TRETHAKE, William II, of Trethake, Cornw.

Published in The History of Parliament: the House of Commons 1386-1421, ed. J.S. Roskell, L. Clark, C. Rawcliffe., 1993
Available from Boydell and Brewer

Constituency

Dates

May 1421
1423
1429
1431
1432
1433

Family and Education

yr. s. of William Trethake I*.

Offices Held

Biography

In 1408 William’s elder brother, John Trethake, brought a suit at the assizes at Launceston against his young kinsman James Trewoofe alias Lannargh (son of John Trewoofe*), for possession of property at Harlyn Rescoll and Tregonaun, Cornwall, which had been settled by his grandfather, John Trethake, on his daughter, Margaret Lannargh (James’s grandmother). According to the Trethakes’ case, in 1399 Margaret had granted the land in question to the young William Trethake, her nephew, for term of his life, and he had afterwards given it to his elder brother.1 It was the latter, John, who inherited the bulk of the landed holdings of both their parents, but in 1420 he arranged that if he should die childless they should pass to William. Through his marriage (to Joan, widow of William Horsey, esquire, and sister and heir of Sir Robert Brent), John acquired estates in Somerset and Essex. These included the manor of Blake Hall in Bobbingworth, which he gave to William, who in 1424 exchanged it with the dowager countess of Oxford for the Cornish manor of Polsue situated near Truro, and the right to make the next presentation to St. Erme church. In association with a kinsman, Thomas Dewy alias Trevenour, William then also shared possession of property in East and West Tilbury, Essex, but four years later he sold it to a consortium of Londoners.2

Trethake may well have been a lawyer by profession. Described as William ‘junior’, in August 1410 he had acted as an attorney at special assizes held at Launceston, and, similarly distinguished from his father, some time before 1415 he and John Archer of Truro (Thomas Dewy’s son) had brought an action in the central courts for payment of a debt contracted in Middlesex. It may have been he, rather than his father, who took on the executorship of Archer’s will four years later. In January 1421 he stood surety at the Exchequer for John Hals, a judge on the western circuit, when the latter was granted the keeping of property in Kent which had belonged to John Urban* of Helston.

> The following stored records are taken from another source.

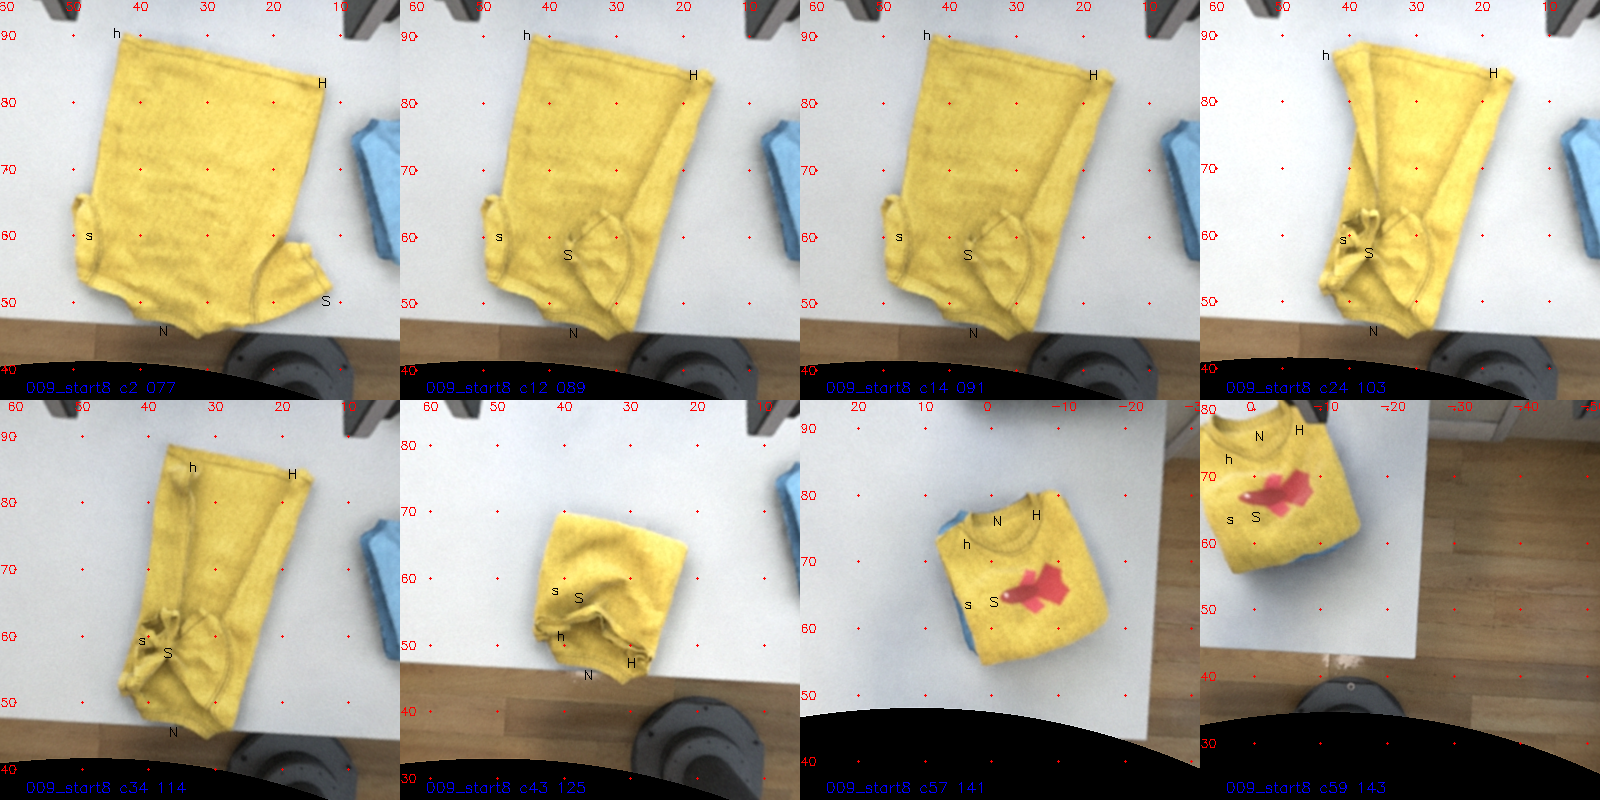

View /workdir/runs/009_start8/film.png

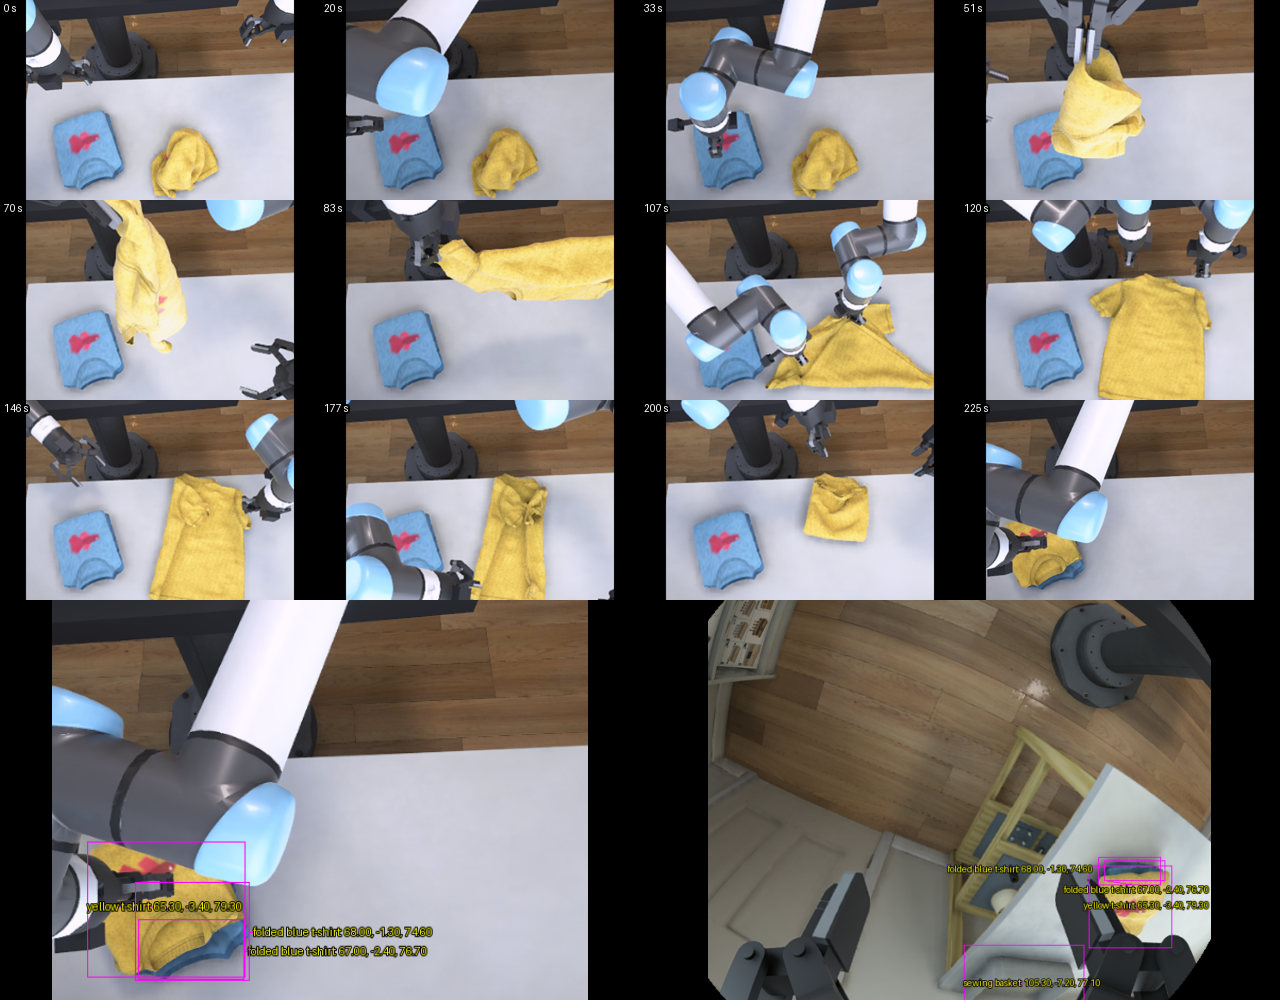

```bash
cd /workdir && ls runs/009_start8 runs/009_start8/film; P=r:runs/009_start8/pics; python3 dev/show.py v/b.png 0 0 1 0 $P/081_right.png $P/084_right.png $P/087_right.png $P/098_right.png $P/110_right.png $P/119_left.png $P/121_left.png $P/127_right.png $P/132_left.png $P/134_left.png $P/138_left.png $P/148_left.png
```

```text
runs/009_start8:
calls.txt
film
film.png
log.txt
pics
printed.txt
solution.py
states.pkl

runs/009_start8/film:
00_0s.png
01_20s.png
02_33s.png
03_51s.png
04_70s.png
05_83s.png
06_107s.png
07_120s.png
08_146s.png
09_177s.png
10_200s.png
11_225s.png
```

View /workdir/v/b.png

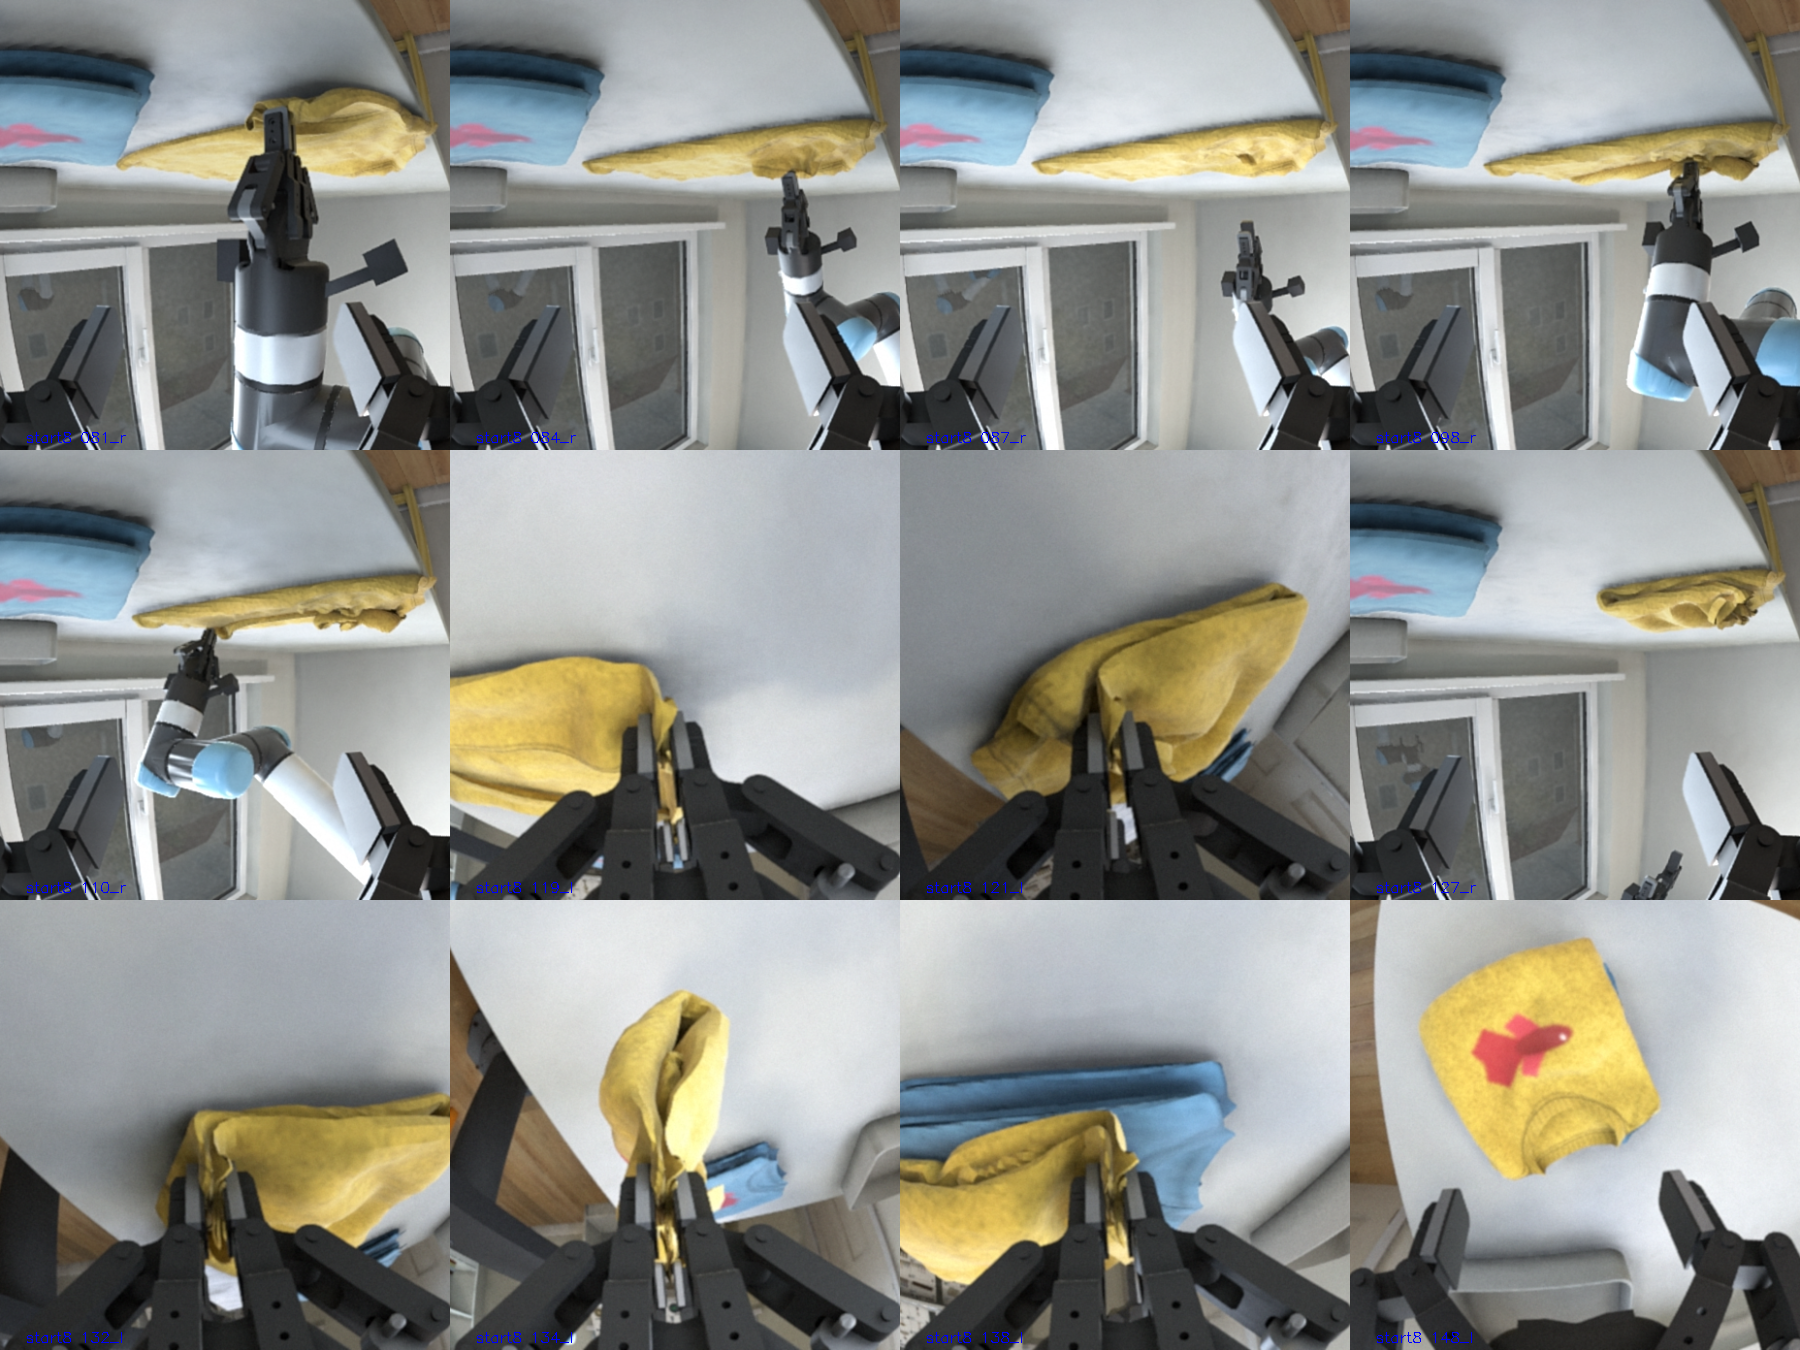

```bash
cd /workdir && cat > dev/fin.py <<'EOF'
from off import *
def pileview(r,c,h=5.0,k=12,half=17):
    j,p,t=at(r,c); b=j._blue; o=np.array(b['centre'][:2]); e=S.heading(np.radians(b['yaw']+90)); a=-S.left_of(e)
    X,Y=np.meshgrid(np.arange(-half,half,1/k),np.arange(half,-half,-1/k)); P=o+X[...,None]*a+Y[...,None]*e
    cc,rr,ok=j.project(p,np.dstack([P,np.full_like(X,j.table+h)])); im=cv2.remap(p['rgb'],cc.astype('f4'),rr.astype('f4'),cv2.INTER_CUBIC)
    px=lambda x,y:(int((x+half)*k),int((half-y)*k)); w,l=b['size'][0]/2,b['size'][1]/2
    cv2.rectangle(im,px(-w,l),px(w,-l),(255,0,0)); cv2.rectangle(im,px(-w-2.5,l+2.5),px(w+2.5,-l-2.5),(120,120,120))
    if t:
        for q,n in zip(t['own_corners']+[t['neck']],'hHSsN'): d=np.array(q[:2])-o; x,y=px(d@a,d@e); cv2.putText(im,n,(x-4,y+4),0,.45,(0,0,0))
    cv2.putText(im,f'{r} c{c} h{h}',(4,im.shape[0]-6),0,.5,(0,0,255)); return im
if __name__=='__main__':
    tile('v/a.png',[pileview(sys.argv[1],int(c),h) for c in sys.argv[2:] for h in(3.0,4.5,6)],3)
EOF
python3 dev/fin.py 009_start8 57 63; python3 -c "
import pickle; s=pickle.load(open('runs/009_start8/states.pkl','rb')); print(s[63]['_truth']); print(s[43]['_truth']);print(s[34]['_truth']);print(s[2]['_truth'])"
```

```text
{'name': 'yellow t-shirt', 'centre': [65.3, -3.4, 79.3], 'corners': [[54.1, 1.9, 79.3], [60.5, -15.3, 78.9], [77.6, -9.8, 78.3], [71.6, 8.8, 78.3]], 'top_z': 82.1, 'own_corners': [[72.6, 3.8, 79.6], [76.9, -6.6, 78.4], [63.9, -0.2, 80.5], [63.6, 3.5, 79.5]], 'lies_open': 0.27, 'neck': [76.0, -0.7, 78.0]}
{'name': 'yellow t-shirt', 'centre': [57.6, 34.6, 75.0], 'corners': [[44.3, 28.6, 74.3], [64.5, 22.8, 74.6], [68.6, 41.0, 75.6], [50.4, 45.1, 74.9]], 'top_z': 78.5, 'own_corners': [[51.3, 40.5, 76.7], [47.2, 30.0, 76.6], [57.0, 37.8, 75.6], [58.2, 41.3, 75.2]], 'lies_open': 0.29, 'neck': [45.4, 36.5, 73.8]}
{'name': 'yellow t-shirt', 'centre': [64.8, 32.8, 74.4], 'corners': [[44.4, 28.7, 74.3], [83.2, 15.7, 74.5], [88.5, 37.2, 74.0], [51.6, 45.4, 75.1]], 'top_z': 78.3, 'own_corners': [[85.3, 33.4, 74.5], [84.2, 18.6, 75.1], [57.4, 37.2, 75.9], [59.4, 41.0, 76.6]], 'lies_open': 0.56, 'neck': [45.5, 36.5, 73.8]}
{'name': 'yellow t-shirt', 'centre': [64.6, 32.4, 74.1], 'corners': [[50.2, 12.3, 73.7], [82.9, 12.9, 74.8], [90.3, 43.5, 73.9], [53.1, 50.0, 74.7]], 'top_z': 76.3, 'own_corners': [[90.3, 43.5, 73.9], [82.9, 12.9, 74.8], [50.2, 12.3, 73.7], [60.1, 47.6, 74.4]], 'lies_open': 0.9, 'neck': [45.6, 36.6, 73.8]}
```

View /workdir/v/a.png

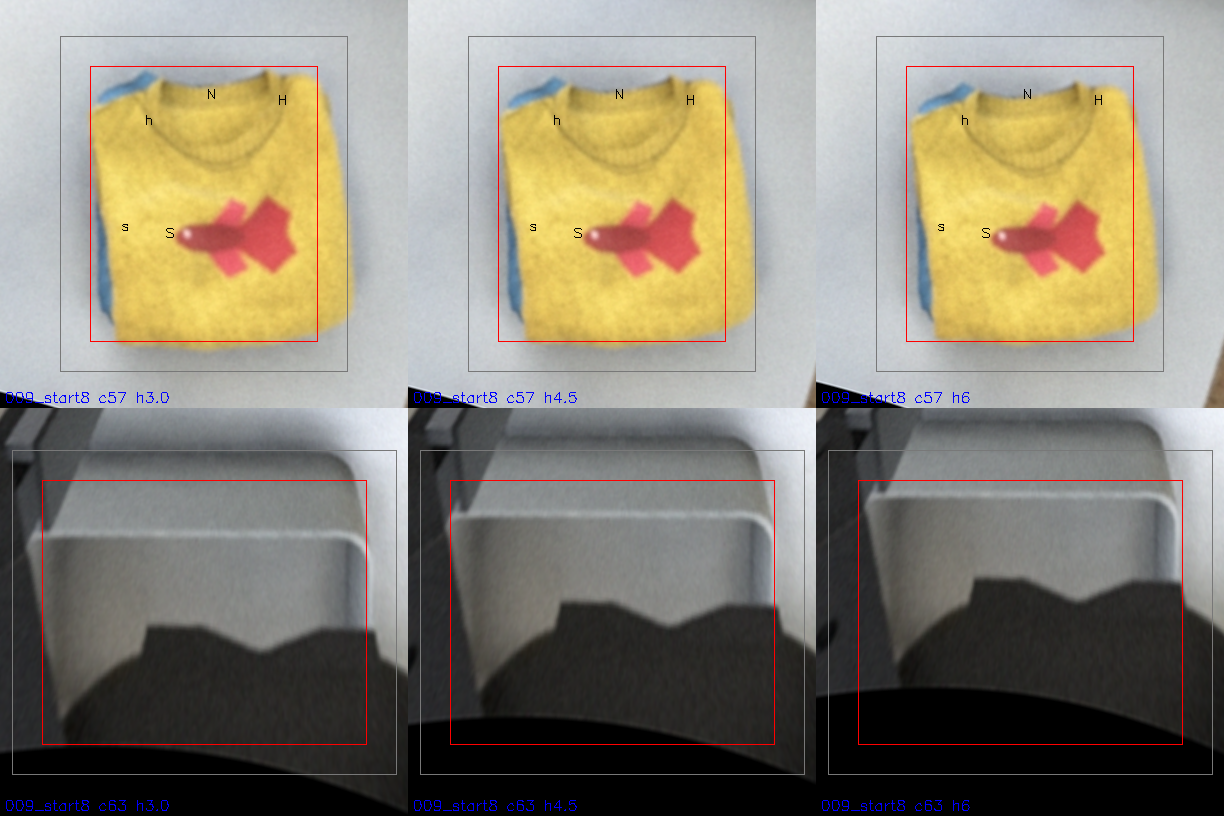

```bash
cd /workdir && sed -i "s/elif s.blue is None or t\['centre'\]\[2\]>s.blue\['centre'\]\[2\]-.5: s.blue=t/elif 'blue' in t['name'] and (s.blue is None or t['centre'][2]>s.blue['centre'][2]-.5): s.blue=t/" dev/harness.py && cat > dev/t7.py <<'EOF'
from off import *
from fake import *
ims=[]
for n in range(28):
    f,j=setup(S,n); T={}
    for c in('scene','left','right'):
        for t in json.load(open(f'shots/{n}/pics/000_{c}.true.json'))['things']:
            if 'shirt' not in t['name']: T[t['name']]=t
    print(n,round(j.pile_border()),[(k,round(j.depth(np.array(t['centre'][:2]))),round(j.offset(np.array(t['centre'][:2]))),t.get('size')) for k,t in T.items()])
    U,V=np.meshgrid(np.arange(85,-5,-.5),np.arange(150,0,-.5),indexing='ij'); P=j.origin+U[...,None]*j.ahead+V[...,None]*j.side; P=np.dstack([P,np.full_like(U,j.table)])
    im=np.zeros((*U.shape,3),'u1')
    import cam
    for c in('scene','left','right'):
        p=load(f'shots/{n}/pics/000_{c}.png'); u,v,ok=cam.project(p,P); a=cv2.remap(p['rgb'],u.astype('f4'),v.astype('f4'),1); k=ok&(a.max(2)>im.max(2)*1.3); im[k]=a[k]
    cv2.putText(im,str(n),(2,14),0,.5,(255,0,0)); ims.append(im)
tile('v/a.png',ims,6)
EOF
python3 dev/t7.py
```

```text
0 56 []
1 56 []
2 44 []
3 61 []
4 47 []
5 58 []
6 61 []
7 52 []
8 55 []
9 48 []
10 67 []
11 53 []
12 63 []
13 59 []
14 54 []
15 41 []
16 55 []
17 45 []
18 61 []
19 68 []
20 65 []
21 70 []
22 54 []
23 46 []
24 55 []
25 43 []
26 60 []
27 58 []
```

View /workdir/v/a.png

But despite his connexions with the law and lawyers, Trethake may also have been interested in trade: in 1426 John Seys, a London saddler, for whom either he or his father had provided securities in Chancery several years before, made a formal transfer to him of all his goods and chattels at home and abroad; and, in the following year, a pewterer of London named John Sygore did the same. (Sygore’s occupation suggests that Trethake could have been involved in the Cornish tin trade.) Nor were these his only connexions with the City: a kinswoman of his, Joan Amydewe of Penryn, married a London goldsmith, and it was she who, in 1425, sold him substantial landed holdings in and near Penryn, Falmouth and Truro. This acquisition no doubt strengthened Trethake’s influence in Truro. He had already represented the borough in two Parliaments, and was to do so in four more. He is last recorded attending the elections for the knights of the shire for Cornwall held at Lostwithiel on 31 Dec. 1436.3

Ref Volumes: 1386-1421

Author: L. S. Woodger

Notes

  • 1. JUST 1/1519 mm. 94, 94d.
  • 2. CCR, 1419-22, pp. 92, 114-17, 177; 1422-9, p. 453; Essex Feet of Fines, 273 iii. ; iv. 3; VCH Essex, iv. 13.
  • 3. JUST 1/129/6; CPR, 1413-16, p. 317; CFR, xiv. 371; CCR, 1409-13, p. 356; 1422-9, pp. 272, 390; Cornw. Feet of Fines (Devon and Cornw. Rec. Soc. 1950), 965; C219/14/2, 15/1.